With Fitch Ratings forecasting significant liquidity pressures in 2025 and 2026, Ghana is facing increasing economic challenges.
The country’s interest-to-revenue ratio is expected to reach 29 percent and 30 percent, nearly double the average of 16 percent for other emerging African markets.
Economist Dr. Peter Terkper has underscored the serious consequences of these projections, pointing out that Ghana’s high debt levels and history of defaults have heightened its risk profile, resulting in higher borrowing costs.
While Fitch acknowledges the government’s efforts at fiscal consolidation, the agency has emphasized the urgent need for substantial reforms to stabilize the economy and manage its growing debt burdens.

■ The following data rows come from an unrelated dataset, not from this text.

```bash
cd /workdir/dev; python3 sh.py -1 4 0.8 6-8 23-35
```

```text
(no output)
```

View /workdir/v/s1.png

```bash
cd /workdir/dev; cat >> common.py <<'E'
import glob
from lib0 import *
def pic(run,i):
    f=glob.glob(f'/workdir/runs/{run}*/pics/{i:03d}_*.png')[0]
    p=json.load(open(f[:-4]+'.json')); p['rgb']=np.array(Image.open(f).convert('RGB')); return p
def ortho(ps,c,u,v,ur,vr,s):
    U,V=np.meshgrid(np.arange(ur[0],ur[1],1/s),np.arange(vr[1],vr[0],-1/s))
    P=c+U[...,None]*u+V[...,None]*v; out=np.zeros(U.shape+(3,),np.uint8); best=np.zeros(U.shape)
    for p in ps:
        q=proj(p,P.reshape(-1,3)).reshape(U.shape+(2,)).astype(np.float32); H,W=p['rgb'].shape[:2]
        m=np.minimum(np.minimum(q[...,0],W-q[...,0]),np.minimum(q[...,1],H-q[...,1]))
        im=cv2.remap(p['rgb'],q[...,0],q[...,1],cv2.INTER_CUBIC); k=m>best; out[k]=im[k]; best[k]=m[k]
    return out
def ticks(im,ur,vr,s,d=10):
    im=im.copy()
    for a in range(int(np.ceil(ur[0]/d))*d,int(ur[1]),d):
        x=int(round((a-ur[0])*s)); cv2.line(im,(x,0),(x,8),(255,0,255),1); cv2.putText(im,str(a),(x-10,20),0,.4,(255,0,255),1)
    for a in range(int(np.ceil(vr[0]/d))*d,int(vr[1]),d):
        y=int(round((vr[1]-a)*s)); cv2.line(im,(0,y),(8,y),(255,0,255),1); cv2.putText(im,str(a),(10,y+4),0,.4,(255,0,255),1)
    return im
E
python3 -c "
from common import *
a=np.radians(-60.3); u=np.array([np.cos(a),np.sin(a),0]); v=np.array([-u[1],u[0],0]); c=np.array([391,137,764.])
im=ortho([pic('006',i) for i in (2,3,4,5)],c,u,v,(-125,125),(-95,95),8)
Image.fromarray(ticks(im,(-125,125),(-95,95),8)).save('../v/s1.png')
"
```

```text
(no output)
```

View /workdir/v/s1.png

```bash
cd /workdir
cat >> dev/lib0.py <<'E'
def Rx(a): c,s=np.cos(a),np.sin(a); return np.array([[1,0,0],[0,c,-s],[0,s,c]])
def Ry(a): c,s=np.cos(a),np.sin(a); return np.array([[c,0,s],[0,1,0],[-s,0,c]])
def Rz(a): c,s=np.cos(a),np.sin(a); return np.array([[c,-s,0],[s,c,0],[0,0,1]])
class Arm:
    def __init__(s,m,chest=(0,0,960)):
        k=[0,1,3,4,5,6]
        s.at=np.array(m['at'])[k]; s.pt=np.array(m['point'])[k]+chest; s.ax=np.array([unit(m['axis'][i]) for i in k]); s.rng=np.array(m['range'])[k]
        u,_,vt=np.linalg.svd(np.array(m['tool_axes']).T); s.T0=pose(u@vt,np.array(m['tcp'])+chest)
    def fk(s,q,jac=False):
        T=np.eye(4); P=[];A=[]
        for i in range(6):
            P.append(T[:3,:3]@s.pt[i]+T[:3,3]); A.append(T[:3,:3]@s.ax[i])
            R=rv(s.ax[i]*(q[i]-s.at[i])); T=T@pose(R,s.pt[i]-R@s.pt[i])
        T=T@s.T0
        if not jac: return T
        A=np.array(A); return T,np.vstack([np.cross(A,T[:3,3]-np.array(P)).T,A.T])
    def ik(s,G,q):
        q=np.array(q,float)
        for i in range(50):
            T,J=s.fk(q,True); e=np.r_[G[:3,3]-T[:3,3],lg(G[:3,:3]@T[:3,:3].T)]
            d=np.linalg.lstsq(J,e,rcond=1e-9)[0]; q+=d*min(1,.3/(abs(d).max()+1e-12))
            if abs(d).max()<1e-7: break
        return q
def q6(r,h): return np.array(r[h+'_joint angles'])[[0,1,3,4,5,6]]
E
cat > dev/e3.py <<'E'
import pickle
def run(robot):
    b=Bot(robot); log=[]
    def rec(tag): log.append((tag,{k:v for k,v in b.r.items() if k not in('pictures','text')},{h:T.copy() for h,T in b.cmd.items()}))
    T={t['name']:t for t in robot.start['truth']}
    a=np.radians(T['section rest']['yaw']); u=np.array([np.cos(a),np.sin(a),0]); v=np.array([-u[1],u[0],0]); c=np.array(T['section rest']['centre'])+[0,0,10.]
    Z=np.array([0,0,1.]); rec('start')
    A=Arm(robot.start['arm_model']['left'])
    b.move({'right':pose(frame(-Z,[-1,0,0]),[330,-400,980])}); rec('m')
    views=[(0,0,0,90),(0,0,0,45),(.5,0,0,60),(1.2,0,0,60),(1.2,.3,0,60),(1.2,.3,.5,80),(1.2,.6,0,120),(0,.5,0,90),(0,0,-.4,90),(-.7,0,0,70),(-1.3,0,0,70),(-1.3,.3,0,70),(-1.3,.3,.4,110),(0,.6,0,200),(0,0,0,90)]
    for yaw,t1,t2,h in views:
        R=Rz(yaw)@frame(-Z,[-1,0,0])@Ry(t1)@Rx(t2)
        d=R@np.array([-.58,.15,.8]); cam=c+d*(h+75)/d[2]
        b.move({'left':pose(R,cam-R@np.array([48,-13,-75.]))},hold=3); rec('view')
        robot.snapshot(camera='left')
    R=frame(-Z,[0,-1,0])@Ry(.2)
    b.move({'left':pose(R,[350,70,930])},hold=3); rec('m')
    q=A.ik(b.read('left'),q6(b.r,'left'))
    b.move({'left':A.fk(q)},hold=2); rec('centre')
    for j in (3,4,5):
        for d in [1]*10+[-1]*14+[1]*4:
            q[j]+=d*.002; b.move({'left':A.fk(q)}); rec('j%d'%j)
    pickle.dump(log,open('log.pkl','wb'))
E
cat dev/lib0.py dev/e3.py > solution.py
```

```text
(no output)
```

” They are talking about interest revenue ratio estimated at 29 in 2025 and 30% in 2026. Now, when they look at the sovereign ratings, average within Africa. They are saying that this is around 16, so you are going to pay more than double what you are supposed to pay or you are going to pay about half of what you are supposed to pay.
“What it means is that, if you are earning thousand cedis every month, you are going to spend three hundred to pay your debts, then the seven hundred cedis is what you are going to live on. So there will be pressure if your income doesn’t go up. And so when your interest is increasing and your income is not, then there’s a challenge,” Dr. Terkper said.
Dr. Terkper continued, ” And that is where the real problem is that when Ghana had to default because you have defaulted, you have now become a high-risk country. So if anybody wants to give you money, they will charge you high interest because they don’t know what will happen.
So this is the reason why they are saying that our interest rate revenue ratio is estimated to be as high as 30%, in 2026 and 29% in 2025. So this is the reason your debt levels are high, you going to spend a lot to to borrow because of the risk profile that you have as a country.”